The program began when Piippo discovered an unused slab of cement below the high school in the early 1950s.
"When I came here there was nothing but sand and dust storms and so when summer came there wasn't much to do," Piippo said. "I had a real love for basketball so one day I decided I was going to clean that slab as a place to play basketball."
It wasn't easy work.
"I went everywhere trying to get help and everyone just kind of looked at me," Piippo said. "Finally there was a guy in the maintenance department who gave me sharp tools to work on that slab. There were no hoops, so I went around begging for hoops. Then we got some nets and some spray paint to put in free-throw lines."
At first, a few kids trickled in and Piippo had to enlist himself just to make up teams. Soon he had leagues. Lights kept the games going until 10 p.m. and it became the place for kids to gather.

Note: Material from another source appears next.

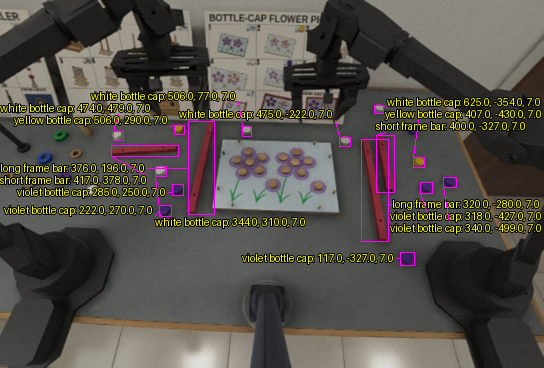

"A lot of parents would come, drop off their kids, and come back and pick them up at 10," Piippo said. "It became a social place and the kids came there in numbers."
Jim Castleberry, who runs the still-thriving program today with Dave Weikum, remembers first playing in 1954 when Piippo would still join in the games.
"You learned a lot of things playing against him," Castleberry said. "He was tough and smart and had a great push shot. Just being on the same court with him was a learning experience."
Phil Neill ran the program for 15 years, moving it from the asphalt into the Richland High gymnasium where it operates today with 35 teams and more than 300 players competing in several different leagues.
It is place not only for adults who want to keep playing, but also a training ground for both players and officials.
Last March, Dick Cartmell concluded his season officiating the final game of the NCAA Championship tournament. The next game he worked was at a Richland recreation game, passing on his knowledge of the game to young officials.
Castleberry said he learned a lot of basketball from Piippo, but that was only the beginning.
"There are a lot of adults running around who are very grateful for what he did," Castleberry said. "Not only for what they learned about athletics, but what they learned about life."
Piippo expanded the program to include opening the Chief Joseph gym on Saturdays and holidays. Sometimes as many as 300 kids would show up.
"That gave a lot of kids a place to play and helped grow a base of players who had the skills to have a chance to play in high school if they wanted to," Piippo said. "Over the years that base has shrunk and so has the mystique."
Piippo also worries about the overemphasis on athletics that has grown with the value of college scholarships and the astronomical salaries of professional athletes.
"Sometimes I think it might be better to put the ball in the closet and worry more about education," Piippo said. "Coaching today is a tough business."
It always has been. It's why venerable ones like Toivo W. Piippo, who mix in large doses of compassion, stand the test of time.